My first blog post was titled “Surrendering to Center”. In describing this, I wrote:
“What this means to me is that center happens. “Center” is that element of myself that I cannot avoid. it is me, the good, the bad, the ugly. Therefore, I happen. I happen everyday, whether I am alone, with my son, my friends, my coworkers. Surrendering to center means that I need to embrace my demons, make peace with them and thoroughly love me for who I am.”
I think that a basic building block of this is a good practice of gratitude. I say this because gratitude is in fact a practice. It is a practice because we need to in fact “practice” the art of gratitude even when we don’t have the ability to see the benefit or even if we don’t have the ability to see what significance of something in the immediate.
It’s not one that I’ve felt I’ve been too terribly good at. I am grateful for the obvious things, the things that we should all be grateful for, family, friends, love, a pay check, a place to train, a place to study, a place to express art. I’m not that great at being grateful for adverse things that pop up into my life. I don’t think that we should jump for joy when those big or small things come in our lives, but I feel that I can do a better job in accepting some of those obstacles and challenges that do come in.
Pema Chodran writes.
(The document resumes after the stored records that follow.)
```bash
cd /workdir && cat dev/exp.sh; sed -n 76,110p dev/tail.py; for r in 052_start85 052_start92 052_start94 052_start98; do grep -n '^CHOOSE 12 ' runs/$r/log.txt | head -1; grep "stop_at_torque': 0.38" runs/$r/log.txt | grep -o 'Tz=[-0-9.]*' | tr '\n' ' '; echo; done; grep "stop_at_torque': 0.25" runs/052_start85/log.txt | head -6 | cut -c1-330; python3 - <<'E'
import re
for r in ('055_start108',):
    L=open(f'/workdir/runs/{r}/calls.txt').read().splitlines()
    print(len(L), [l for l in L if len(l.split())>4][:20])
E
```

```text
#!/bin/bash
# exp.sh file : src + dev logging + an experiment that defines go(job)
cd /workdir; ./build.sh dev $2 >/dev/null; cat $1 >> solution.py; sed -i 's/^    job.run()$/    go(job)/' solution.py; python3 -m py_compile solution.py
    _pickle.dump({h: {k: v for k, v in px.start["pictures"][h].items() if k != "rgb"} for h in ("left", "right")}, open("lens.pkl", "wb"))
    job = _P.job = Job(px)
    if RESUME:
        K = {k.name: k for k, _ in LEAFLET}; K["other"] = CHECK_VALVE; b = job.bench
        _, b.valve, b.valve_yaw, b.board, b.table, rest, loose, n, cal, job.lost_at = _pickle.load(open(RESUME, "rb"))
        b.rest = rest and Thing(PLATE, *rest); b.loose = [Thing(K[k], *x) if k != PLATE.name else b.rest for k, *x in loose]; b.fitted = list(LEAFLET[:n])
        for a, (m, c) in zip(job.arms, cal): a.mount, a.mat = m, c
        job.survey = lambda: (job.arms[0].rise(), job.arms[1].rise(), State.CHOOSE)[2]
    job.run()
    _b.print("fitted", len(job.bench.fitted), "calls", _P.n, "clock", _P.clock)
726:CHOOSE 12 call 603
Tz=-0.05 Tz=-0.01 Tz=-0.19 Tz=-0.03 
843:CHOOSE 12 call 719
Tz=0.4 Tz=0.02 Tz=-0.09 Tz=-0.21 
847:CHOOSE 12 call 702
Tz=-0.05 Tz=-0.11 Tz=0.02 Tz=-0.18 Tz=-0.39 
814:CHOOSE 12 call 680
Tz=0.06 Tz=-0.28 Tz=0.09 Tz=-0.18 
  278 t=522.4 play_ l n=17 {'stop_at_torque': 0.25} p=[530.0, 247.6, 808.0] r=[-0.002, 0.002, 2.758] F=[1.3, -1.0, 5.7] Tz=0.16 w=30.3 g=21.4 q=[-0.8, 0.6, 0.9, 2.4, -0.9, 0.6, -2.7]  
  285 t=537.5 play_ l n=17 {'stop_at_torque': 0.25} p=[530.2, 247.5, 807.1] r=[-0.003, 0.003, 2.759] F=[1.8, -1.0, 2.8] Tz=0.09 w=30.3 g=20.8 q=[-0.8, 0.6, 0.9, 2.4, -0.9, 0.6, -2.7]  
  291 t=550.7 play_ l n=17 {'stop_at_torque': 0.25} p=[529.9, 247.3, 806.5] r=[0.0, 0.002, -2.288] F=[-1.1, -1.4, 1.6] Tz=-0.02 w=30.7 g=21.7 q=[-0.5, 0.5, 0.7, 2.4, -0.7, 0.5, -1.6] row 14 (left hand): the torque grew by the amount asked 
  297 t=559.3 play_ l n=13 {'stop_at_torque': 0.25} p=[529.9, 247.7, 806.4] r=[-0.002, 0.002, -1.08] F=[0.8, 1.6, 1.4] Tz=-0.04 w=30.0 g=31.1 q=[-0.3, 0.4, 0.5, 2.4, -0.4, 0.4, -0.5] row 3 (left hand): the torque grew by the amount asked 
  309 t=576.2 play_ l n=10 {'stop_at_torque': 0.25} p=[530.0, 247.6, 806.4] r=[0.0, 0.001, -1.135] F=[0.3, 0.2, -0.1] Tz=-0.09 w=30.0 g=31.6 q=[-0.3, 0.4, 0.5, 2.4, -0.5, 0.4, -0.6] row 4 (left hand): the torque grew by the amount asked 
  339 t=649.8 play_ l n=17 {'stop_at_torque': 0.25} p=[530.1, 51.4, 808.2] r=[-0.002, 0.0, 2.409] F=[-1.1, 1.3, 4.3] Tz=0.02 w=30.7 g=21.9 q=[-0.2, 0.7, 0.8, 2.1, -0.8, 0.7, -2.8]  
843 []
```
By putting up with little cares, with minor annoyance, when the “shenpa” (annoyance) is light weight we train ourselves to work with great adversity. By putting up with learning to keep our nobility, to not spin off, to not reject our own energy when the challenge is fairly workable, we train for difficult times. This is how we prepare ourselves to work with any highly charged situations that may come our way in the near or distant future.
It’s exactly these “little cares” that I need to work on. I believe that I can get there with gratitude. With gratitude I can see that people are people and they are just doing the best they can. With gratitude I can see that when people know better they do better. I can address a situation but I don’t have to let it affect me. So, I think that today, 12/31/2011 will be a good time to reflect on this, to surrender to center yet again, and make gratitude my direction for the coming new year.